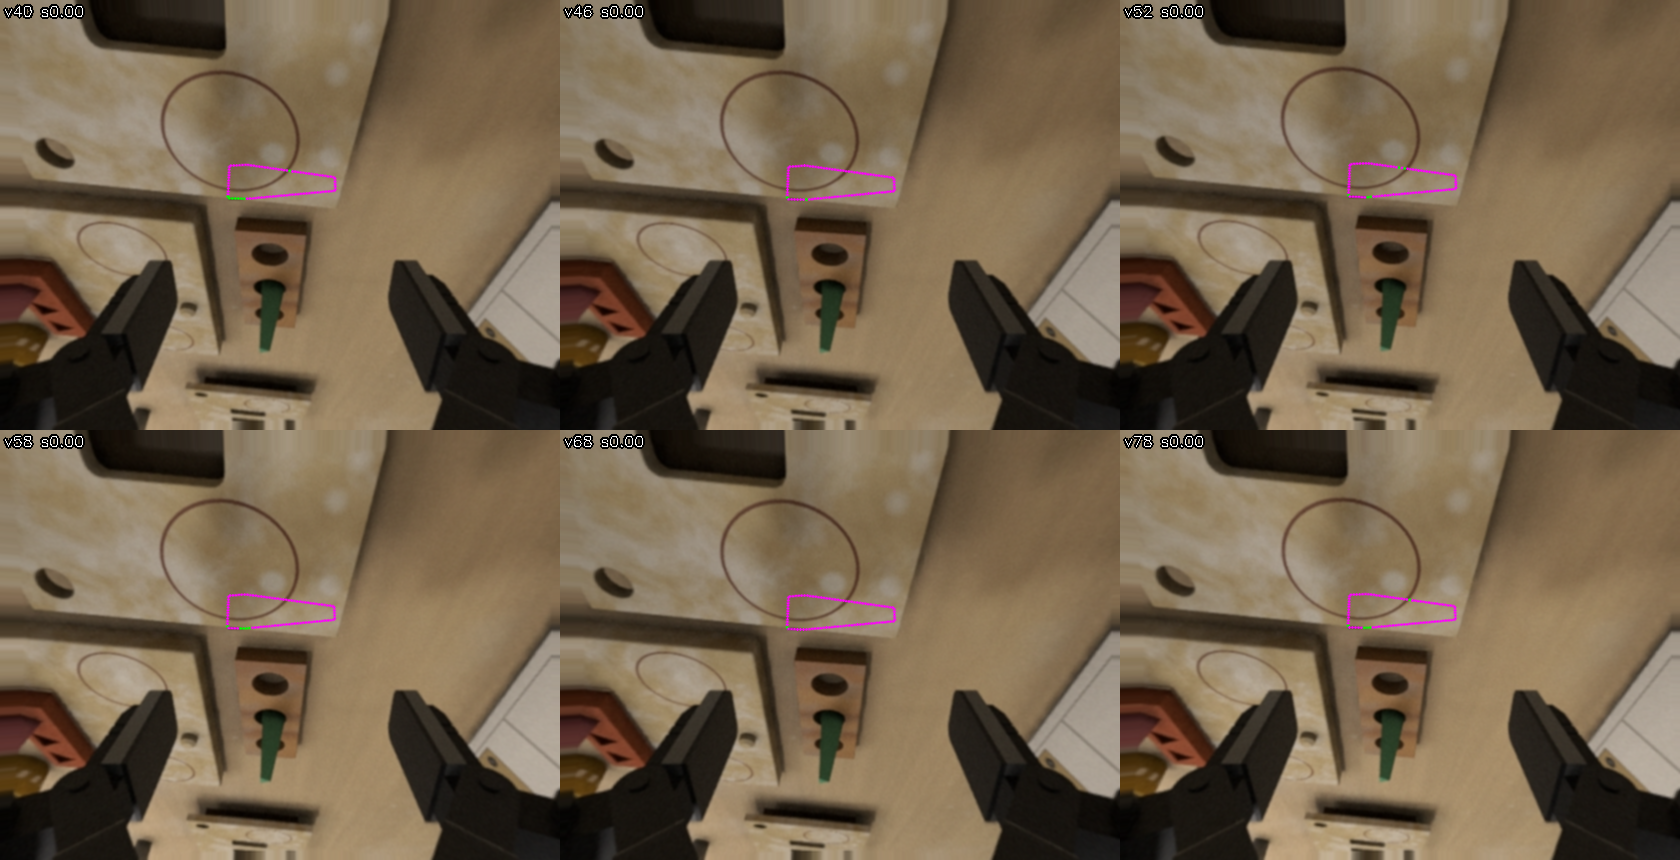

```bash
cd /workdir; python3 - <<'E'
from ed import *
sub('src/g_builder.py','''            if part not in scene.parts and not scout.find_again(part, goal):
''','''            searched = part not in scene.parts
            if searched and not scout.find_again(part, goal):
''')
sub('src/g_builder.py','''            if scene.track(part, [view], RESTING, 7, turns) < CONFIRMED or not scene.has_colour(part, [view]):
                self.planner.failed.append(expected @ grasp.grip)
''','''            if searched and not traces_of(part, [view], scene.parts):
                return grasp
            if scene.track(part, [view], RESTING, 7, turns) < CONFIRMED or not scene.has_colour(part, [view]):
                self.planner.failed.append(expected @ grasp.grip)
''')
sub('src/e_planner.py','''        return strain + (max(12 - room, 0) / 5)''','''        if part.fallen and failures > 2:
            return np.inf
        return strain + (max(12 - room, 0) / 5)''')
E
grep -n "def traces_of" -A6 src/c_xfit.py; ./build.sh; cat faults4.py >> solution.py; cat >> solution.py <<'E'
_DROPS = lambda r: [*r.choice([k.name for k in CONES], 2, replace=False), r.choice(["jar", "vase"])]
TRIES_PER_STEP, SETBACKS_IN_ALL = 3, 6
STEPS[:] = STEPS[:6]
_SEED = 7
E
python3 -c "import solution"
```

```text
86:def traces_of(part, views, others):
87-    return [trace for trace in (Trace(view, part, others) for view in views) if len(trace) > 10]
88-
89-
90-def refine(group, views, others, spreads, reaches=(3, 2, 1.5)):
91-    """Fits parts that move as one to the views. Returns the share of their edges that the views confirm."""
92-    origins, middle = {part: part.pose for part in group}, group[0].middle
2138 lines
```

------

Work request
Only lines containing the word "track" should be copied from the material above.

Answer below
sub('src/g_builder.py','''            if scene.track(part, [view], RESTING, 7, turns) < CONFIRMED or not scene.has_colour(part, [view]):
            if scene.track(part, [view], RESTING, 7, turns) < CONFIRMED or not scene.has_colour(part, [view]):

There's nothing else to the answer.